Verba volant, scripta manent

domingo, 30 de septiembre de 2012

La extinción del dodo



Raphus cucullatus. Bajo este complicado nombre latino se esconde nuestro protagonista de hoy: el desafortunado dodo.
Esta curiosa ave pertenecía al orden de las Columbiformes, lo que la emparentaba con las palomas; y a la familia Raphidae, una familia de aves no voladoras que ya no tiene especies vivas. Era un ave de notable tamaño: alcanzaba un metro de altura y podía superar los 15 kilos de peso. Su hábitat se reducía exclusivamente al archipiélago de las Mauricio, en pleno océano Índico, a más de 1500 kilómetros de la costa africana (aunque a sólo 900 de Madagascar). El haber vivido durante miles de años aislada había variado notablemente la morfología de estas aves con respecto a sus antepasados voladores. Además del notable aumento de peso, sus alas y su musculatura pectoral se habían atrofiado, por lo que hacía mucho que habían perdido la capacidad de volar.

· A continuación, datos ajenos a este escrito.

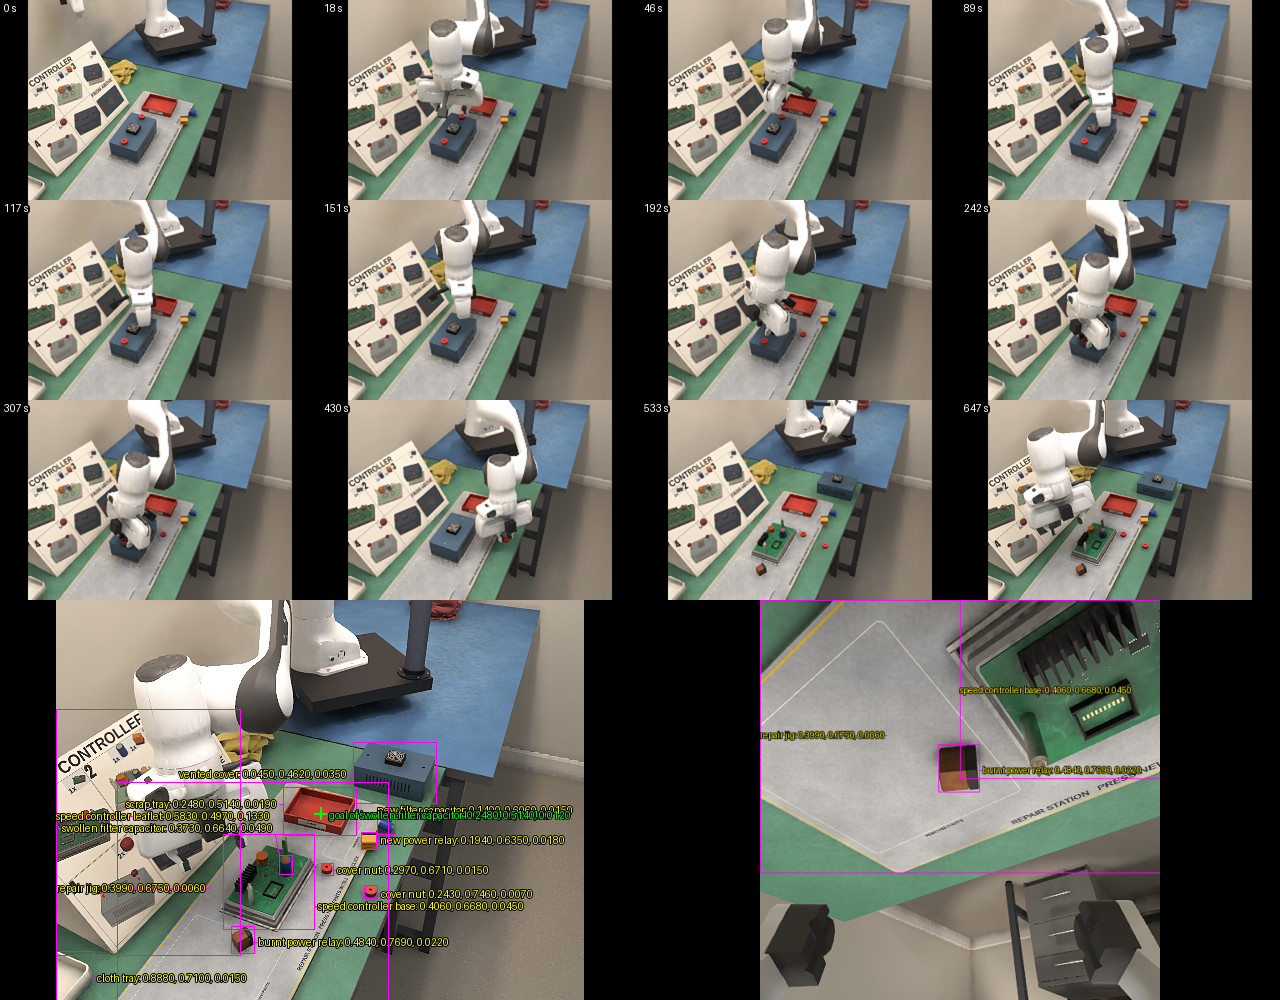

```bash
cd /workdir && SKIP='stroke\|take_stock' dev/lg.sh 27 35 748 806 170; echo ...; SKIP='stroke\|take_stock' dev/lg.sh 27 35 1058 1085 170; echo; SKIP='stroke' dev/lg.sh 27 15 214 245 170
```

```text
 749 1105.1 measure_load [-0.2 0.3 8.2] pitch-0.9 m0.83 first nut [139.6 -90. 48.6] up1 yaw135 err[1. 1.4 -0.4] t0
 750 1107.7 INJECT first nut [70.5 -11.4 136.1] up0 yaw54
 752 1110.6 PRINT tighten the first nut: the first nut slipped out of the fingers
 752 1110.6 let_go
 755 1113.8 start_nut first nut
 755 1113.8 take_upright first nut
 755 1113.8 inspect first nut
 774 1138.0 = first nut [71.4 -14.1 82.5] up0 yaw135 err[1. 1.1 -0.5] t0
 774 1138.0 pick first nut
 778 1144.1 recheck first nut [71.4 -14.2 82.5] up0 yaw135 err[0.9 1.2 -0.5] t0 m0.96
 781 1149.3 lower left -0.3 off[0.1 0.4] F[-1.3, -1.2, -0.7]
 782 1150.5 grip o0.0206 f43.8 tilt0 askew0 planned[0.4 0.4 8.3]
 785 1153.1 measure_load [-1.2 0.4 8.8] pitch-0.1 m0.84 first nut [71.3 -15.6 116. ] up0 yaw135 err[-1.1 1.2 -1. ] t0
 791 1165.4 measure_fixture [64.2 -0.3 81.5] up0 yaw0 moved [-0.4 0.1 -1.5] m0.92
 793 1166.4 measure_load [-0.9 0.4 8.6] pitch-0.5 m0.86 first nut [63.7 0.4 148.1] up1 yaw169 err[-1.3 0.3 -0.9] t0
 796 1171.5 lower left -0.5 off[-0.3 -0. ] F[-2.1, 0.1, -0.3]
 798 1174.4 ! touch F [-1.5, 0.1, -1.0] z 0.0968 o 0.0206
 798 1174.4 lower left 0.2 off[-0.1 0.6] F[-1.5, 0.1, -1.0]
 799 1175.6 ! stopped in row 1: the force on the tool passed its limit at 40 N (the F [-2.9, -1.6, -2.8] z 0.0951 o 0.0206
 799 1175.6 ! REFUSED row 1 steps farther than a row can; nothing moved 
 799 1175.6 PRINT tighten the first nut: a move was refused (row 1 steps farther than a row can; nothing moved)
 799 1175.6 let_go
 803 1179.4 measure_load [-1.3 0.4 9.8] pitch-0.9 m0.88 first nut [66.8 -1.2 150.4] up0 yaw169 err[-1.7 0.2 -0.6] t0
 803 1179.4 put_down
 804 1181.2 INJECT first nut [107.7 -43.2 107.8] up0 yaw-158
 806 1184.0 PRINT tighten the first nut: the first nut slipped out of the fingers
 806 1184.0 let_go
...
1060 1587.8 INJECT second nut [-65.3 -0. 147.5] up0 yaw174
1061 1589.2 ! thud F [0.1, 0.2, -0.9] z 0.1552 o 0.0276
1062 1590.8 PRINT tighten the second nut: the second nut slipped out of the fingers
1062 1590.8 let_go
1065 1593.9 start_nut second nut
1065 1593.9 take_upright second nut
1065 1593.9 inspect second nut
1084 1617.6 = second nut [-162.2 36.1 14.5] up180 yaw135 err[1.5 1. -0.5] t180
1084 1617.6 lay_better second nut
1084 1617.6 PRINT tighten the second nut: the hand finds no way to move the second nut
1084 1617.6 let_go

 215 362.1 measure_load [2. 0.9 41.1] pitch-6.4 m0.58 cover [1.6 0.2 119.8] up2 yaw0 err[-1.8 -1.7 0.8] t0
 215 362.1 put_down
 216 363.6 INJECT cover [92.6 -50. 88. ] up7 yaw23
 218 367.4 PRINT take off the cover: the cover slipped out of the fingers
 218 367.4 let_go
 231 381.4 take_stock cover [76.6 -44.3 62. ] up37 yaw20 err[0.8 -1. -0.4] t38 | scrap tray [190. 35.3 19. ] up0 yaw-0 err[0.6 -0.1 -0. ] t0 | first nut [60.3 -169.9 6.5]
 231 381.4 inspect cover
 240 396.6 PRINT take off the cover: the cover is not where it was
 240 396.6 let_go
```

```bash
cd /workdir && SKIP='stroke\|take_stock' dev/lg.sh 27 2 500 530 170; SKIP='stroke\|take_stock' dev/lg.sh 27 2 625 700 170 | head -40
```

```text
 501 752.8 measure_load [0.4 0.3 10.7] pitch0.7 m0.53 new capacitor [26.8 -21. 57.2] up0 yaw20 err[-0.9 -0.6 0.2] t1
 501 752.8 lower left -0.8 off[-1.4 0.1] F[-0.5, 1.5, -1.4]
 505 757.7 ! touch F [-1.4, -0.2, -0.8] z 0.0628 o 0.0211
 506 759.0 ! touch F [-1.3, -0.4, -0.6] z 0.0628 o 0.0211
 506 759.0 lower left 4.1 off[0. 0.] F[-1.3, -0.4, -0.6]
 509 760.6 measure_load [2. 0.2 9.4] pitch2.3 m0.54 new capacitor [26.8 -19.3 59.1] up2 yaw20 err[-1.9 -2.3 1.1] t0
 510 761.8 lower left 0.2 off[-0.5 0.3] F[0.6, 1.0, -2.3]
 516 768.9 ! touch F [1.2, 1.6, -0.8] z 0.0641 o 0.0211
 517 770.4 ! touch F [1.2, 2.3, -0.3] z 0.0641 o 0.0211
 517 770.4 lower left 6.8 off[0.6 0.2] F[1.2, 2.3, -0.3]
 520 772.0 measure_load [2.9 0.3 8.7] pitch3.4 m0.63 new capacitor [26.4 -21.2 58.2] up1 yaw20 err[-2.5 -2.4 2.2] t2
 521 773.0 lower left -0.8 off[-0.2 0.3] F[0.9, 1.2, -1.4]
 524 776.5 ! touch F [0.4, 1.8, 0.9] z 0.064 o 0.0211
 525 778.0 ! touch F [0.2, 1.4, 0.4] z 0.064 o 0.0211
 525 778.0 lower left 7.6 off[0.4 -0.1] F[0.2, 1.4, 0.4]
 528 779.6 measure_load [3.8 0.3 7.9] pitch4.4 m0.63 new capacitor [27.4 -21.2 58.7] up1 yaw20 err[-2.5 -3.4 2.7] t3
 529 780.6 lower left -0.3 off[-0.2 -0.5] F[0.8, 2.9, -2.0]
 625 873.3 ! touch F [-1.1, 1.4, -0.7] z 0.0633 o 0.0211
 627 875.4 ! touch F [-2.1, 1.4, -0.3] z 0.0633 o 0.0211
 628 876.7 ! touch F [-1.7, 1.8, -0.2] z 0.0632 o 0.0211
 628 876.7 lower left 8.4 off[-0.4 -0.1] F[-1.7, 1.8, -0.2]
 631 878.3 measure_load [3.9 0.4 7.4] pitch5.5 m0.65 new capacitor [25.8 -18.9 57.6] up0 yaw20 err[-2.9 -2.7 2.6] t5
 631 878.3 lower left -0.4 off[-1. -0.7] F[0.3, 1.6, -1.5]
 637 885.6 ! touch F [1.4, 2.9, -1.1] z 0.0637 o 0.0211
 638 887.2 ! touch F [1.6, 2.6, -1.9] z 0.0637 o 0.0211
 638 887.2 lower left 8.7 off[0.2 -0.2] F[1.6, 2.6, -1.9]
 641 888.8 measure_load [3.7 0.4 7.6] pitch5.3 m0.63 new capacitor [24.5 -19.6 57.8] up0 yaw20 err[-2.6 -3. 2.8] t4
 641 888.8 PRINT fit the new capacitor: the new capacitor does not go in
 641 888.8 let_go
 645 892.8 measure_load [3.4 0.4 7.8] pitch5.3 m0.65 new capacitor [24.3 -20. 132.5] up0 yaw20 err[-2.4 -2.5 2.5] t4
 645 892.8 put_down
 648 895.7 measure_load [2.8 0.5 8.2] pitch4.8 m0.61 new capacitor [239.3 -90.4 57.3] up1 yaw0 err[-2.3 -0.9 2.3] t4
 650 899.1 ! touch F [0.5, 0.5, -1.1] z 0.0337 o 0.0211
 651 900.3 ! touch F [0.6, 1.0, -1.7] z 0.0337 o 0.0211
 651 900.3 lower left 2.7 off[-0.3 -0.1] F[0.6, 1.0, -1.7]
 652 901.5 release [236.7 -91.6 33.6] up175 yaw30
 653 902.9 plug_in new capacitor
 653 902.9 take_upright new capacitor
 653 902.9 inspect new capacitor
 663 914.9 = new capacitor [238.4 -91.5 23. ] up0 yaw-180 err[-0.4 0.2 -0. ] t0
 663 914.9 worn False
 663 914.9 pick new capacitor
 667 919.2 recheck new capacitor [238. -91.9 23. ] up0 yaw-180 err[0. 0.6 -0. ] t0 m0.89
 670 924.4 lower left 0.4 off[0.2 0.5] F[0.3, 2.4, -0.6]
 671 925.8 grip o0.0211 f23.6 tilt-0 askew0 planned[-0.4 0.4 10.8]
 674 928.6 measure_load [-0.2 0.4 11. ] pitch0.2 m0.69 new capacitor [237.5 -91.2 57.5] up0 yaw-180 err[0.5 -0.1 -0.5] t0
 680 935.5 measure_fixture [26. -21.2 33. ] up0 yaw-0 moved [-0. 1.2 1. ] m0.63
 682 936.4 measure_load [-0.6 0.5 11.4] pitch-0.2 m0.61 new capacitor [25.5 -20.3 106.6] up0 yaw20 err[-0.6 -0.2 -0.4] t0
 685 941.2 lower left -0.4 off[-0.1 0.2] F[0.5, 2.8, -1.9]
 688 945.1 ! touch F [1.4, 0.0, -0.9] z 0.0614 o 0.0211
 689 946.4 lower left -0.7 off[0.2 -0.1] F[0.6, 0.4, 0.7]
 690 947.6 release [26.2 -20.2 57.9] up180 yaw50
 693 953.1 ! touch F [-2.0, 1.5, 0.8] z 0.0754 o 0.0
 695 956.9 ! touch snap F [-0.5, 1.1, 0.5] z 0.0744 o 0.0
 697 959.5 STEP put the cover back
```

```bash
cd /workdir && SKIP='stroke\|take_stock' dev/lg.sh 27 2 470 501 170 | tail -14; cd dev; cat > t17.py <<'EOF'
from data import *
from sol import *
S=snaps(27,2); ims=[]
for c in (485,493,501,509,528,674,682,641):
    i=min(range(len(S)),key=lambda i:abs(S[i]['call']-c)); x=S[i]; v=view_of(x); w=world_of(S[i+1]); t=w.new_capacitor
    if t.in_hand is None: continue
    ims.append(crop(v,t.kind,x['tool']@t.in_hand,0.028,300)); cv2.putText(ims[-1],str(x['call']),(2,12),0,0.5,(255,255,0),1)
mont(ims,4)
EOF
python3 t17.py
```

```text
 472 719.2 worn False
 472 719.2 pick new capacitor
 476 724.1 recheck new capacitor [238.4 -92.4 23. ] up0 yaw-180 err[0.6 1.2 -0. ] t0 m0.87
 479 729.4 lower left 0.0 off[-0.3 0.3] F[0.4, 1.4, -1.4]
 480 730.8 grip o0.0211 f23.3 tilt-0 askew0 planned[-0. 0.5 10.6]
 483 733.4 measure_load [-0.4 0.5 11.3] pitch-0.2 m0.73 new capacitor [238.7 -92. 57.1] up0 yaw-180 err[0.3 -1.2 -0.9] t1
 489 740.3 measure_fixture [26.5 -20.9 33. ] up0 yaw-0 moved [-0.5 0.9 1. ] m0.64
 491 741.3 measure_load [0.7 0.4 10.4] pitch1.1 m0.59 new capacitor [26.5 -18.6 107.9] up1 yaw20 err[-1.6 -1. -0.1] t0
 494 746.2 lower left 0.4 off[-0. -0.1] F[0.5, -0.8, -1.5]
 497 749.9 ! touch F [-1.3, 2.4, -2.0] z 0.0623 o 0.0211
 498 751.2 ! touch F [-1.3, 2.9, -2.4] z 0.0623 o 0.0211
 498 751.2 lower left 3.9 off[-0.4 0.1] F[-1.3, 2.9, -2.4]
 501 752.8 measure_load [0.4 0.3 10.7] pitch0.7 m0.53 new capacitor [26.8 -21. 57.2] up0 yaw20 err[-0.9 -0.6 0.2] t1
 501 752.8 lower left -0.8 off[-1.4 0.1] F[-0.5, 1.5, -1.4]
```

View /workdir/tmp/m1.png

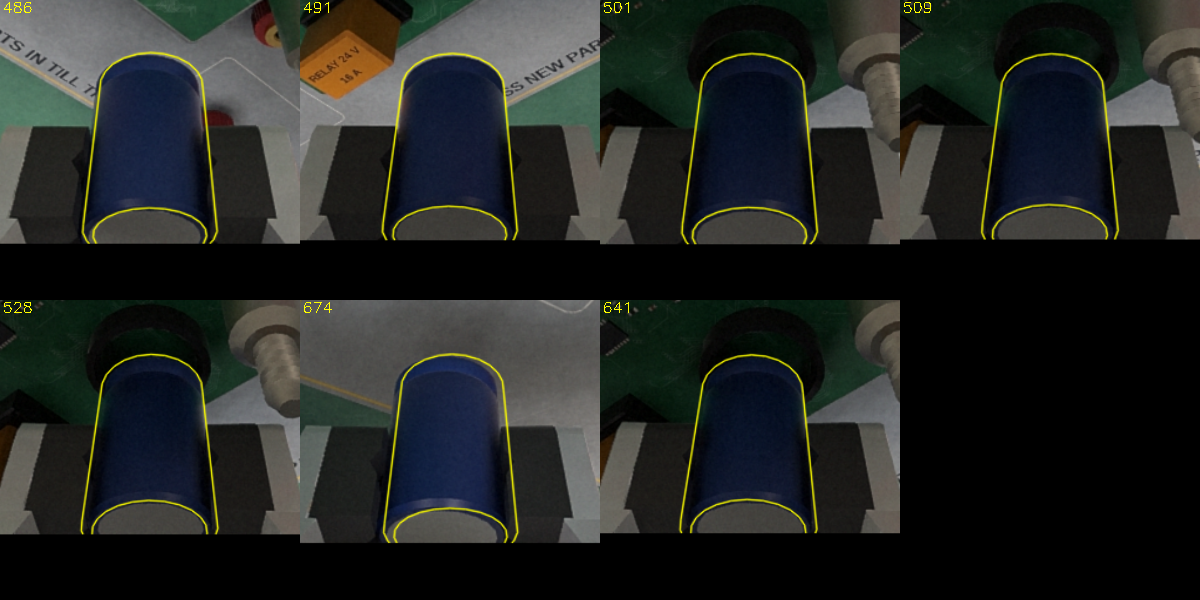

Además, no eran tampoco demasiado hábiles como corredoras, y se movían con relativa torpeza. Y construían sus nidos en el suelo, apenas resguardados por la maleza. Tampoco importaba demasiado: en las Mauricio no había predadores que las amenazaran, por eso habían evolucionado de esa manera. Y así vivían, torpes y felices, hasta que sobrevino la catástrofe: llegó el hombre.
Árabes y malayos ya habían visitado Mauricio esporádicamente desde el siglo X, pero fué tras la llegada de los portugueses en 1505 cuando la isla empezó a recibir visitantes humanos con cierta asiduidad. Y estos visitantes pronto descubrieron que el dodo, aunque no demasiado sabroso, era una fuente de carne abundante y fácil de capturar. Con lo que docenas y docenas de dodos acabaron cocinados de las más variadas maneras para deleite de las tripulaciones de los barcos que allí llegaban. No parece que los hombres les tuvieran en gran estima: hasta "dodo" es un término peyorativo: según unos, procede de "doudo", que significa "estúpido" en portugués coloquial; según otros, deriva de la palabra holandesa "dodoor", que significa "vago".
Pero los humanos no habían llegado solos. Con ellos habían llegado toda una caterva de demoníacos seres que colaboraron muy eficazmente en el apocalipsis del dodo: perros y gatos acosaron a estas indefensas aves por doquier; cabras y ovejas se comieron la maleza en la que, como único medio de defensa, se refugiaba; los cerdos destruían sus desprotegidos nidos, comiéndose huevos y polluelos; y las ratas venían detrás, comiéndose lo que los demás dejaban. La situación se agravó cuando en 1638 las islas fueron colonizadas por los holandeses, quienes además talaron buena parte de sus bosques. El último dodo fué visto en 1674, aunque es posible que sobrevivieran algunos años más. No es de extrañar que en inglés exista la expresión "estar más muerto que el dodo".
Unas décadas más tarde, hacia 1760, también se extinguía el solitario de Rodríguez, que no era un hombre sin amigos apellidado Rodríguez, sino otra ave de las Raphidae (su nombre científico era Pezophaps solitaria), pariente cercano del dodo y endémico de la isla de Rodrígues (también en el archipiélago de Mauricio). Se parecía bastante al dodo en tamaño, morfología y costumbres. Y al igual que con el dodo, fué la llegada del hombre y sus animales la que acabó con el solitario. Sin embargo, hoy casi todos conocen al dodo y casi nadie se acuerda del pobre solitario. Cosas de la fama...
Hoy en día del dodo sólo nos queda el recuerdo de su triste destino, además de un buen número de huesos (aunque pocos esqueletos más o menos completos), y algunos restos en museos, como un huevo en el museo de East London (Sudáfrica) o una cabeza y unas patas en el Museo de Historia Natural de la Universidad inglesa de Oxford.